Monday, May 14, 2012

Warning from The Crazy Dog Lady

I was always warned about the “crazy cat ladies”.  These women were old, single, pathetic and always owned a minimum of 20 cats.  In the past they were called old maids, and exiled to a decrepit home in the East Hamptons where they donned weird hats and sang to themselves.  Now they are put on TV on what should be a TLC show, but is actually on Animal Planet, Confessions: Animal Hoarders.  (Why not just call it Animal Hoarders? Is there a series of Confessions shows on Animal Planet?  What other confessions related to animals could there be?  Confessions:  I’m into besitality.  Confessions: I think I’m a dog.  Okay, so I guess there could be other animal related confession shows.  But I digress.)  

What no one warned me about was the possibility of being a crazy dog lady.  So of course, that’s what I am.  I have three dogs in an 1100 sq ft, 1 bedroom apartment.  Granted, unlike most cat ladies, I do have a boyfriend, but at times I consider him to be more like a fourth dog.  He scarfs down a bowl of food and then curls up on the couch to take a nap.

When someone I’m talking to mentions their dog (their 1 dog, mind you) I invariably mention one of my dogs (as I am want to bring the conversation around to being about me no matter what the topic).  They then say “oh, you have a dog?  what kind?”  When I respond that I have not 1 dog, but 3, a look of concern, disgust and sometimes even panic appears on their face.  I am something not many people come in contact with.  The crazy dog lady.  

Once they have learned this fact about me it becomes the only fact worth knowing.  From that moment on all we will ever talk about is cute things dogs do.  And for the most part I’m fine with that, as I hate most everyone I meet and want nothing more than to never speak to them again.  But then I feel pressure to out-cute them and let’s be honest, there are really only ten cute things a dog can do.  They can’t talk, which means they can’t say something funny, so every discussion is just a variation on one of those ten cute dog things.  

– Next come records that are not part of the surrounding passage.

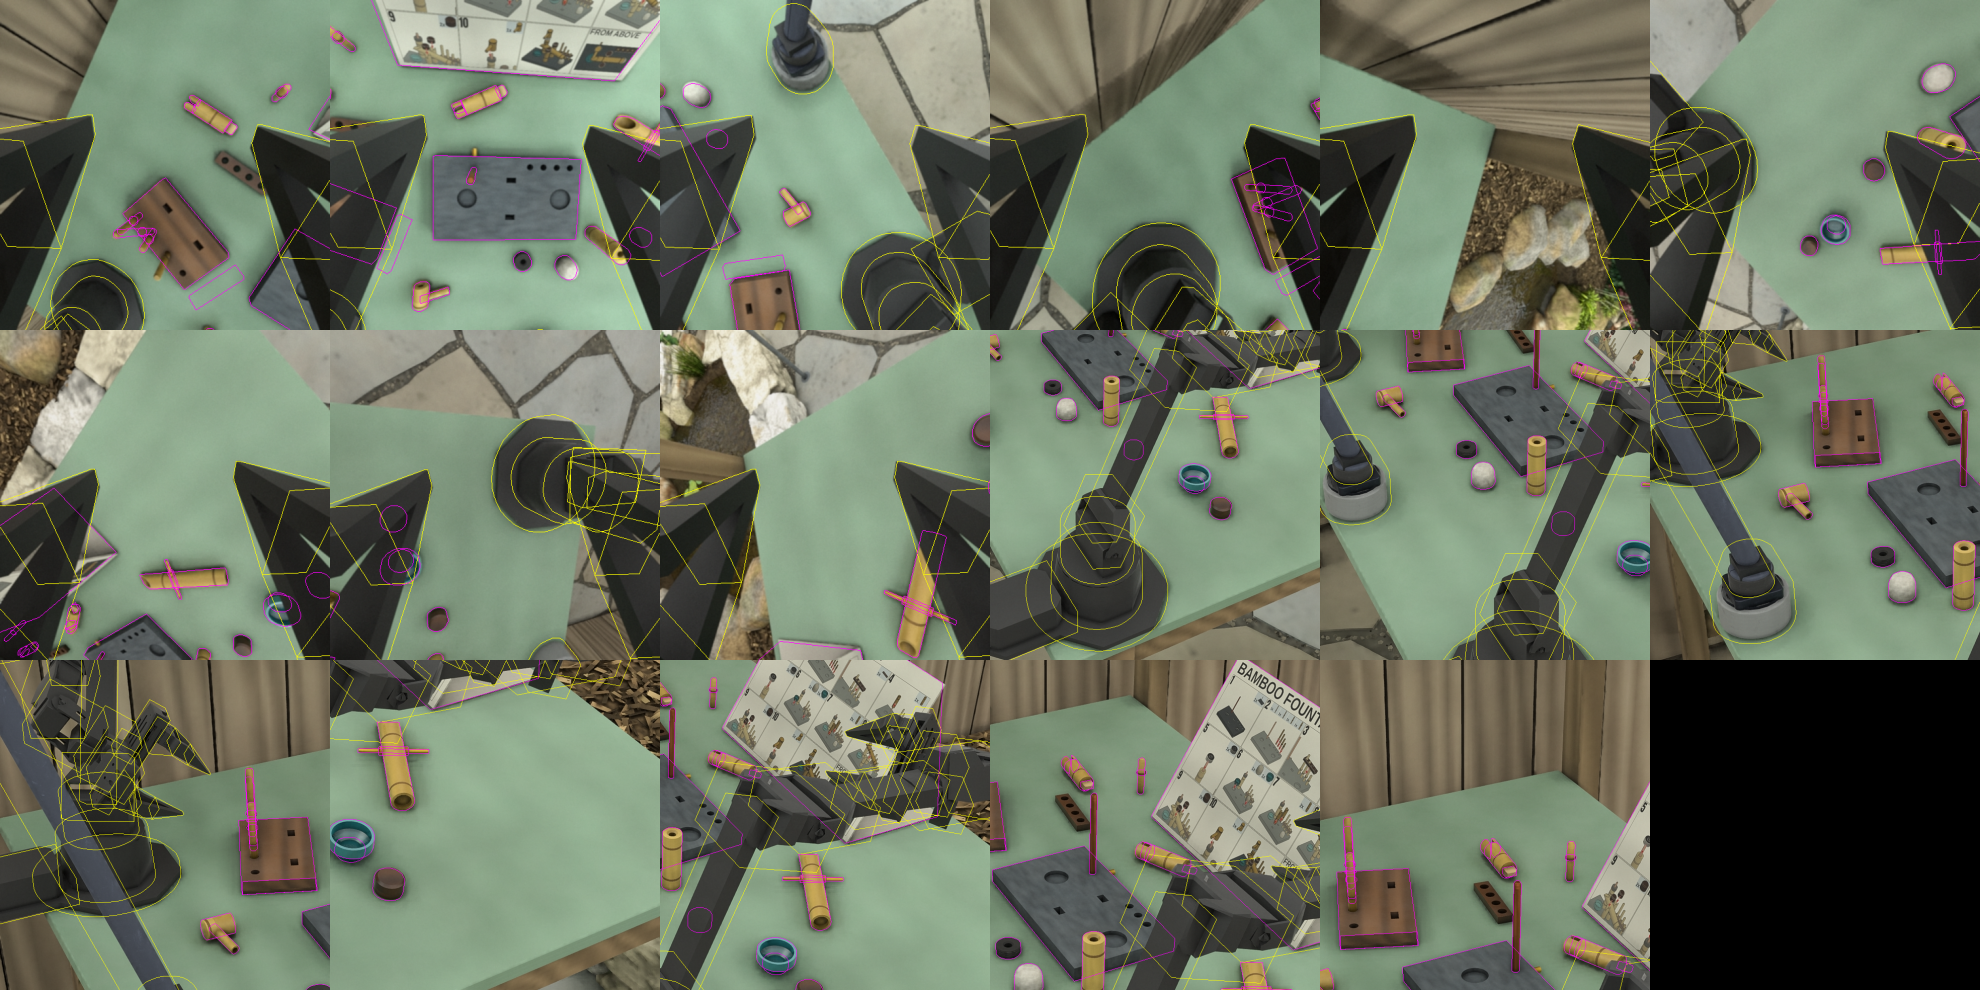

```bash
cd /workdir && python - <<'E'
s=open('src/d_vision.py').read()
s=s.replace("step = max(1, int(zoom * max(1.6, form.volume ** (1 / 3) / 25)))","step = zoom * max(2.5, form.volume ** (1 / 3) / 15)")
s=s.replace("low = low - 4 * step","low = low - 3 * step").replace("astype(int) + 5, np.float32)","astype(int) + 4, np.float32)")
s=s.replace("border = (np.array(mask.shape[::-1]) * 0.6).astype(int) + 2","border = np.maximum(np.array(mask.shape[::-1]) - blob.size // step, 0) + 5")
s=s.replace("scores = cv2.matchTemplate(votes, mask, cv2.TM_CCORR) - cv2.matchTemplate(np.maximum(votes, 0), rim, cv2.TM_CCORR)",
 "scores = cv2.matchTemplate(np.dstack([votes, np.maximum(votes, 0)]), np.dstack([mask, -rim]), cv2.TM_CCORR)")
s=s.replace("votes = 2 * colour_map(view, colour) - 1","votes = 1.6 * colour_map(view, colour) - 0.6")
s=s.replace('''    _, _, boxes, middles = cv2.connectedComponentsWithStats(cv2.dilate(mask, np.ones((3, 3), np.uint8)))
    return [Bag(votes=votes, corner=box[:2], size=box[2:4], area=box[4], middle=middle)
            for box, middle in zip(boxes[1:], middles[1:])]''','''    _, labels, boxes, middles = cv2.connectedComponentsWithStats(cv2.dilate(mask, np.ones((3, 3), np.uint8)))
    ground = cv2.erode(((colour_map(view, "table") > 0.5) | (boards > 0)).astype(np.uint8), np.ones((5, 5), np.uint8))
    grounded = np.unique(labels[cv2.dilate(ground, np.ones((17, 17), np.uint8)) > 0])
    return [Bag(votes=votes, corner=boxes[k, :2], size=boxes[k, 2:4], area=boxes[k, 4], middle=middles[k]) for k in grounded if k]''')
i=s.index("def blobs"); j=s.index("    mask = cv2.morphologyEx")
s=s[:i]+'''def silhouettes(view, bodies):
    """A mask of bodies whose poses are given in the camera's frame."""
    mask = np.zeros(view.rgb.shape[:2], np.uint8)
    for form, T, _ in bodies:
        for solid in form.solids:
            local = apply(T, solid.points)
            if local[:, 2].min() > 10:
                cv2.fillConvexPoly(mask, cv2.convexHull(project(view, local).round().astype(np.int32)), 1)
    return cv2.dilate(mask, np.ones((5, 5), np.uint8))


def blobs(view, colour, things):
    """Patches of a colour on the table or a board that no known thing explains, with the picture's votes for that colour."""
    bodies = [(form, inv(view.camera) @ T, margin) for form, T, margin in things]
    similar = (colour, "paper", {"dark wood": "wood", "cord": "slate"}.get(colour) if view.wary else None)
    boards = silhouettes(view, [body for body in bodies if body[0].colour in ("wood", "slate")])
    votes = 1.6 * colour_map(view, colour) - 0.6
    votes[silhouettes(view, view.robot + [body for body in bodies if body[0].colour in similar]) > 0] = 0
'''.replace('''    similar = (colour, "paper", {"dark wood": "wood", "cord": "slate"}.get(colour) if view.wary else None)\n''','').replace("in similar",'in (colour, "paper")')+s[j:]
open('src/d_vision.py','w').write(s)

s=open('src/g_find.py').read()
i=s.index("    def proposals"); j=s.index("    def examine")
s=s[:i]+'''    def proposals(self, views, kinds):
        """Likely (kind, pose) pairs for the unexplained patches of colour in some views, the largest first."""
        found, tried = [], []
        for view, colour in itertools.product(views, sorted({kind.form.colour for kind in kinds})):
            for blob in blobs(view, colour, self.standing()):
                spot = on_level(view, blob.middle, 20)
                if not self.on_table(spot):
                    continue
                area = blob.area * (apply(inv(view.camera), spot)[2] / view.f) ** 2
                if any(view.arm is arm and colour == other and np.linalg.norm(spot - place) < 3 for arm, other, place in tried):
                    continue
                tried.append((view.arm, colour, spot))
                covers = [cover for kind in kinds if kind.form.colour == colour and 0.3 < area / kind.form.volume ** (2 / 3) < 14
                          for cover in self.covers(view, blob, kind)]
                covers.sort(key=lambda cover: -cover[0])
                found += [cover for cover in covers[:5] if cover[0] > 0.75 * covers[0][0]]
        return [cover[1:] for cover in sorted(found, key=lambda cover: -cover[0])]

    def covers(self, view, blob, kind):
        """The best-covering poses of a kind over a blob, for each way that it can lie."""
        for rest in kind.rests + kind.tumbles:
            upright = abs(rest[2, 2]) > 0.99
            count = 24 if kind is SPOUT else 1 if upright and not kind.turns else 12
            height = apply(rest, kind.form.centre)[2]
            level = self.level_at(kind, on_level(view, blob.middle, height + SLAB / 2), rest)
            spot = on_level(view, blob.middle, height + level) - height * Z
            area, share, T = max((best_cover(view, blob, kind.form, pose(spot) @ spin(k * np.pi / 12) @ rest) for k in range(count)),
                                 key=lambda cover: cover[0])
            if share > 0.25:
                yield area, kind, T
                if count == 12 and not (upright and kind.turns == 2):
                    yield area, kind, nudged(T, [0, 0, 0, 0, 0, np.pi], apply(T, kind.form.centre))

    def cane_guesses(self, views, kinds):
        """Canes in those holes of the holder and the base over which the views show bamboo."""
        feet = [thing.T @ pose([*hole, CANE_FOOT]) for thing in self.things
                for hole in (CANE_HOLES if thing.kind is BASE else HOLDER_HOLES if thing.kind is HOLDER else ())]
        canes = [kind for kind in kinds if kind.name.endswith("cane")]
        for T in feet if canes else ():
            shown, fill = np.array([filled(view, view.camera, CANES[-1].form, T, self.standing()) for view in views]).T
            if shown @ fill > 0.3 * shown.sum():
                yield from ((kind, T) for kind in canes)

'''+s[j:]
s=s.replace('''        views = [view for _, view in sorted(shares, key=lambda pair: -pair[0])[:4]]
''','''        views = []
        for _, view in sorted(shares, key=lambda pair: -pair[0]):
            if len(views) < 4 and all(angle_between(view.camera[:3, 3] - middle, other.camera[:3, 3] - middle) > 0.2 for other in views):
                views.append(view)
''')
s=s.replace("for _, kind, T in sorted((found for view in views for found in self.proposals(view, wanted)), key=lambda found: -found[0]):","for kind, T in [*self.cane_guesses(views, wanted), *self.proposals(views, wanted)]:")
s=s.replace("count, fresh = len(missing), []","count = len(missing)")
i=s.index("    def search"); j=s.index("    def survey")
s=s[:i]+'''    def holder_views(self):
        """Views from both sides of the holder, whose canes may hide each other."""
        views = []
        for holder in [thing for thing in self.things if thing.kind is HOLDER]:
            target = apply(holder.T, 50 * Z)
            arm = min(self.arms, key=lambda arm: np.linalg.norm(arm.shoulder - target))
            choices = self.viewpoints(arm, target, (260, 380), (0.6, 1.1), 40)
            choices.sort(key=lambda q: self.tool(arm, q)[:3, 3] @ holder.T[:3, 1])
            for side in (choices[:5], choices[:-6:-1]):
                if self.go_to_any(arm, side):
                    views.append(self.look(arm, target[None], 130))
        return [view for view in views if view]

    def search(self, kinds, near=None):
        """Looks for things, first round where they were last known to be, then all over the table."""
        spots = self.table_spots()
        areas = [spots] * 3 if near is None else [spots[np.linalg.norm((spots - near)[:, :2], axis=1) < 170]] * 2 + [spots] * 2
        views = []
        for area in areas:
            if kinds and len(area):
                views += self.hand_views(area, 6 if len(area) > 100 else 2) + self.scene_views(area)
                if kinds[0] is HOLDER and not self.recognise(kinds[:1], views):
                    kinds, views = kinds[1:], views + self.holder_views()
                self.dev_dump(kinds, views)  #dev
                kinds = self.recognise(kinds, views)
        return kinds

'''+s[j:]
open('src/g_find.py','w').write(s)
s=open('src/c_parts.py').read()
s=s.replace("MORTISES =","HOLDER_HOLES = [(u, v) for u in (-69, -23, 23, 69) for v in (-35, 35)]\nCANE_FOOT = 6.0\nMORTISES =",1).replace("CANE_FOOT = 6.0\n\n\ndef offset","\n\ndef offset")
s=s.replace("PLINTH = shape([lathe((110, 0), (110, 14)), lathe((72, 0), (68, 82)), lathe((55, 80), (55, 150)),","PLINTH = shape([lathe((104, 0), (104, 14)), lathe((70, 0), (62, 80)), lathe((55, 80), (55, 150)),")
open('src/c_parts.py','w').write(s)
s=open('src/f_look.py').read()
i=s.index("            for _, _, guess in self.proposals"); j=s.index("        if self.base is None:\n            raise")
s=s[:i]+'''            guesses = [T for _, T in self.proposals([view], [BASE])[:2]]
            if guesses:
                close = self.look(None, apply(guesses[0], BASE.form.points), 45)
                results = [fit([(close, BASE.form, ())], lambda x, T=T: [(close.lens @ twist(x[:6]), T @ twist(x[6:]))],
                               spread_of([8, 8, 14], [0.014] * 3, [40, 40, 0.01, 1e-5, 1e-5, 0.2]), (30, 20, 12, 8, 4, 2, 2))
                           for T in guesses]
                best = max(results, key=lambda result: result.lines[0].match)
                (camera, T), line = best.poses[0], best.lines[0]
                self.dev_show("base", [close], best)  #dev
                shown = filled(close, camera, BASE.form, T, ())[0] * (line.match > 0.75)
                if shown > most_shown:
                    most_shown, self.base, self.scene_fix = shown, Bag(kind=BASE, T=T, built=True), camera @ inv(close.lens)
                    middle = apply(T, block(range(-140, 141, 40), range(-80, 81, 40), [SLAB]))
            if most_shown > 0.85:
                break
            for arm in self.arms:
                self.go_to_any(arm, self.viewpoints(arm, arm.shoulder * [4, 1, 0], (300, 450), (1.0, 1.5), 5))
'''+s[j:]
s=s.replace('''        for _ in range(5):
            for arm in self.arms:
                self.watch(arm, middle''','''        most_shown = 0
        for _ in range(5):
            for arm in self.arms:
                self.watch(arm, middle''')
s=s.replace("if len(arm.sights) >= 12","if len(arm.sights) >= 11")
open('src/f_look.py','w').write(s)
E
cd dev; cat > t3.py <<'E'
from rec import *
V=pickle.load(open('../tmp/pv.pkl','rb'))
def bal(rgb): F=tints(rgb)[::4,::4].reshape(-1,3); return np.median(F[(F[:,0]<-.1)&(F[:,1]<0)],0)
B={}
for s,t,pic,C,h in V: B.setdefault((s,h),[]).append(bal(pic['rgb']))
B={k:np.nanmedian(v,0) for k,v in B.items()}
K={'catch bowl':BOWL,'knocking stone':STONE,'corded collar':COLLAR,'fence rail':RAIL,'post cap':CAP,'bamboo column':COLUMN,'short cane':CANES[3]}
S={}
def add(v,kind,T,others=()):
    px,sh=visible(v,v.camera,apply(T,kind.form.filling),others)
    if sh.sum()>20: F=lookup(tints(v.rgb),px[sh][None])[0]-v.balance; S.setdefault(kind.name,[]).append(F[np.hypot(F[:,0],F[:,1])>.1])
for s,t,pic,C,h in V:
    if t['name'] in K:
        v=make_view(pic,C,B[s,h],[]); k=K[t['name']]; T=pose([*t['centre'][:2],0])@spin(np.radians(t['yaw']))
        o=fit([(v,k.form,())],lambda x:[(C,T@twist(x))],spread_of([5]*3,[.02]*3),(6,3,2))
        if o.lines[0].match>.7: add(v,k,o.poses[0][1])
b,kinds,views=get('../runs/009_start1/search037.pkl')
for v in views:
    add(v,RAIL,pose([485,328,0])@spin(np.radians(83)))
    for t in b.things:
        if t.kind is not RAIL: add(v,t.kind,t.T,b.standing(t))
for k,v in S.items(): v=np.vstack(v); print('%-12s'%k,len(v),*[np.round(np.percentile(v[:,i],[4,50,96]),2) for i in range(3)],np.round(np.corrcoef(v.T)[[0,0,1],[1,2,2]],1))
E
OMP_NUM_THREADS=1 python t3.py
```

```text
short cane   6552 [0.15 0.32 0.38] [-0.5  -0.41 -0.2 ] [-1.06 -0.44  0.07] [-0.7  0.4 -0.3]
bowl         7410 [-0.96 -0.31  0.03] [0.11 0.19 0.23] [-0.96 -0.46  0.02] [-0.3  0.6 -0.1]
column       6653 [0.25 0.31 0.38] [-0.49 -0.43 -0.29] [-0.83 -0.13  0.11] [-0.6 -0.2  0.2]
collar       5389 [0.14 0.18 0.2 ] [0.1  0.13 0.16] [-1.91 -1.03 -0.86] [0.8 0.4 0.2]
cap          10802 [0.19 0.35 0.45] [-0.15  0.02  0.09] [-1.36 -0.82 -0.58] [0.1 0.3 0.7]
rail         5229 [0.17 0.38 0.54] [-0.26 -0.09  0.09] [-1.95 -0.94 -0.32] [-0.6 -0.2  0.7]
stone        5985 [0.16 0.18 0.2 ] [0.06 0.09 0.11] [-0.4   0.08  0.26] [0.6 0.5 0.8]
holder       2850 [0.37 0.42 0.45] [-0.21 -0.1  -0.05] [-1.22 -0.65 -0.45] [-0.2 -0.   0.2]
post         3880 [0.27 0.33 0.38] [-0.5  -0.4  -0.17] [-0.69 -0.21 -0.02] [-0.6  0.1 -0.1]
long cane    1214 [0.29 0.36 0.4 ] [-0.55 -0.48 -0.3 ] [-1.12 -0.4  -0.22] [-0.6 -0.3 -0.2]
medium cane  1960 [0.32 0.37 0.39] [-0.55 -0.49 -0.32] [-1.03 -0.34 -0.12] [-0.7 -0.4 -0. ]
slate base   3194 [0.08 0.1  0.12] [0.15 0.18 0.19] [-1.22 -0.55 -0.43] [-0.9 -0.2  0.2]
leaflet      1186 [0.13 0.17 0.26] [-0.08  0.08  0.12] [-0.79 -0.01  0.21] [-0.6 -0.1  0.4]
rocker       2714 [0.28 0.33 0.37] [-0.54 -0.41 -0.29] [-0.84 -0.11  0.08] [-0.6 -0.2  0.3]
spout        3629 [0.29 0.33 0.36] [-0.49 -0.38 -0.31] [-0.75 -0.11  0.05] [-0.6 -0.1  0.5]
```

And that’s people with dogs.  People without dogs find my stories unbearably annoying.  I can tell.  You’re getting annoyed right now, just imagining me telling these stories about my dogs.  You’re thinking “shut the fuck up about your fucking dogs” and you’re right.  Because while no one has ever said that to me, I can tell they’ve been thinking it.  I can see it in their eyes.  THEIR EYES.  

But things just get worse.  The other day I made up a rap about being a dog that I then pretended my dog was singing and dancing to.  It went a little something like this “I’m a dog, I’ve got paws and I do the humpty dumpty.  Get up off of my rug.  Get up off of my rug.  Get up off of my rug or I’ll show you what I’m made of.”  I later cut it down to just one “Get up off of my rug” for the radio version.  The saddest part is, I don’t even know what the humpty dumpty is.

I’m basically unable to travel since I can’t afford to board all three dogs.  I can’t be spontaneous and go out at night and think so what if I end up passed out drunk on a friend’s couch.  I can’t even go out to brunch without feeling guilty that the dogs can’t go out to brunch to.  (Little known fact: Dogs love eggs benedict.  Also their own vomit and shoes.)  It is pretty much inevitable that I will become that woman on Confessions: Animal Hoarders that lives in a trailer with 20 pets while her husband lives in a separate trailer because he can’t stand the smell of shit anymore.  It’s too late to change things now, but let this serve as a warning for all young women out there.  There is such a thing as a crazy dog lady.  I am her.